I used to read an excellent monthly magazine called Earth that was put out by the American Geosciences Institute but they stopped publishing it a few years back. The State of California used to publish a superb monthly called California Geology but they stopped that twenty years ago. The University of California still prints and distributes (for free) a quarterly called California Agriculture which I like, but it used to be a monthly. I suspect it will disappear like all the rest and go entirely digital. The College of Natural Resources at Berkeley sends me a quarterly magazine called Breakthroughs which is always interesting but too short and too infrequent.

I need some good non-fiction print reading material. I like science and technology and I like learning about natural resources. I like stuff about agriculture, mining, and energy. I’m interested in global warming and climate change. Most of the good material on these subjects is on the internet.

Magazines are filled with ads. That’s OK, but I don’t understand why I have to pay a subscription charge. Don’t the ads cover that expense? If they don’t, they should. It is morally reprehensible to PAY for an advertisement! I’m willing to pay a premium for a magazine that doesn’t have ads. I feel the same way about TV. If you pay for TV it should be ad-free. If you are paying for TV (like cable or satellite) that means you are paying for the ads, too. Ridiculous. If there are advertisements then the programming should be free of charge. At least these new streaming services offer you some of that—quality content with a lot less B.S. While we are on the subject of paying for ads, how about all the T-shirts and hats with advertising on them? Does Nike pay us to wear their basketball shorts? No! We have to pay for that privilege. Yikes, what suckers we are.

Capitalism requires an advertising industry. We wouldn’t buy most things that we buy if there were no ads. We have to be admonished repeatedly to get this and get that or else we won’t spend enough money to keep the economy going. It is a really insidious and destructive black art, this advertising thing. Cleverly packaged lies and propaganda burrow themselves into our brains and shape how we see the world. Can anyone actually listen to commercial radio stations these days? I can’t. The advertising is so obnoxious it makes the whole medium repulsive.
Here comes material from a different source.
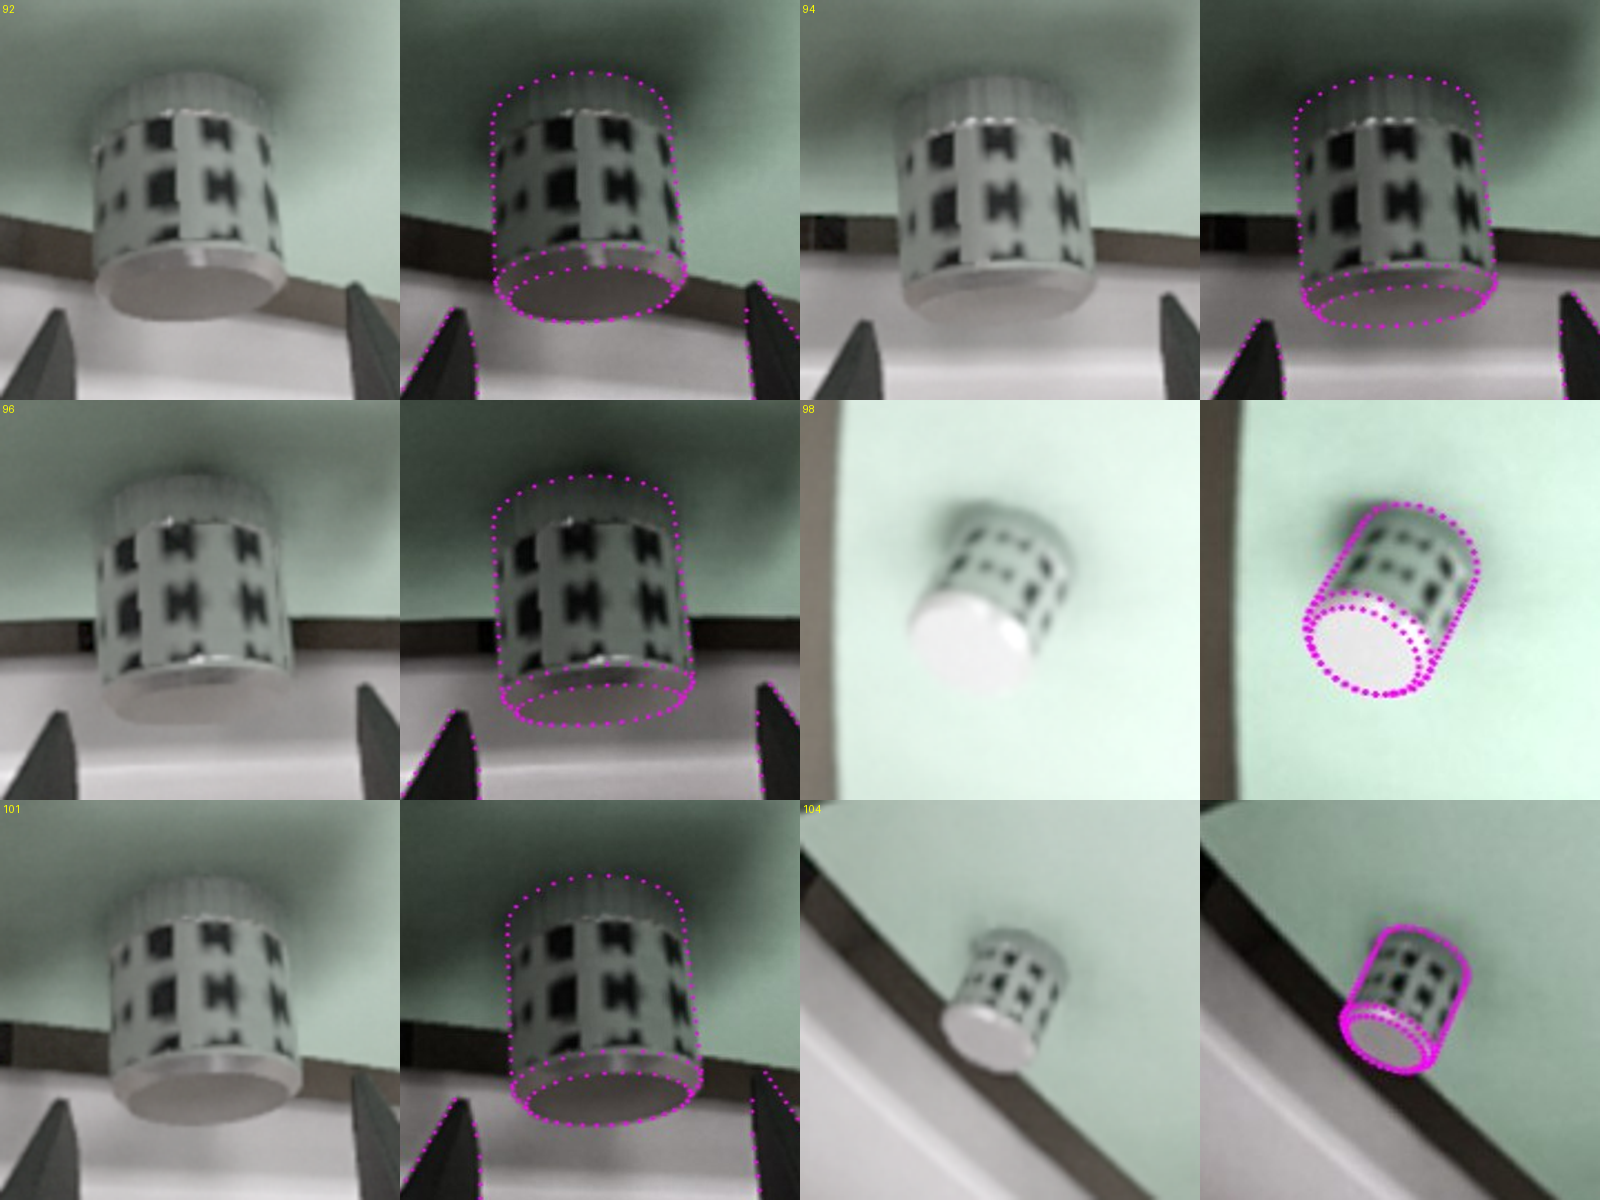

But I still need to read. I have to have challenging stuff to chew on. My brain requires regular feeding. I know I could read the Wall Street Journal or the New York Times or Foreign Affairs or other weighty stuff but that’s too much opinion. Just because the people spouting the opinions are smart and good writers doesn’t mean they aren’t full of shit.

I need to read but I need reliable stuff. I don’t want Time or People of any of that checkout counter jive. I don’t have enough interest in guns, or horses, or photography, or automobiles, or gardening or any of the other subjects that the specialty hobbyist-type magazines cover. Those are still plentiful on the racks at the supermarket. I’m always amazed at the number of publications devoted to The Old West. Americans have a serious nostalgia problem! (The Ancient Greeks thought nostalgia was a kind of disease, hence the -algia ending which is Greek for “pain.”)

So I have to find some good print material that’s not just a bucket load of opinions dressed up as “analysis.” One man’s analysis is another man’s asshole. Or something like that. Opinions are like assholes—everyone’s got one. There, that’s what I was thinking. It was one of my Dad’s favorite expressions. He thought everyone was an asshole. Or even if they weren’t an actual asshole, they were still full of shit. He was a bit of a difficult fellow as you might imagine.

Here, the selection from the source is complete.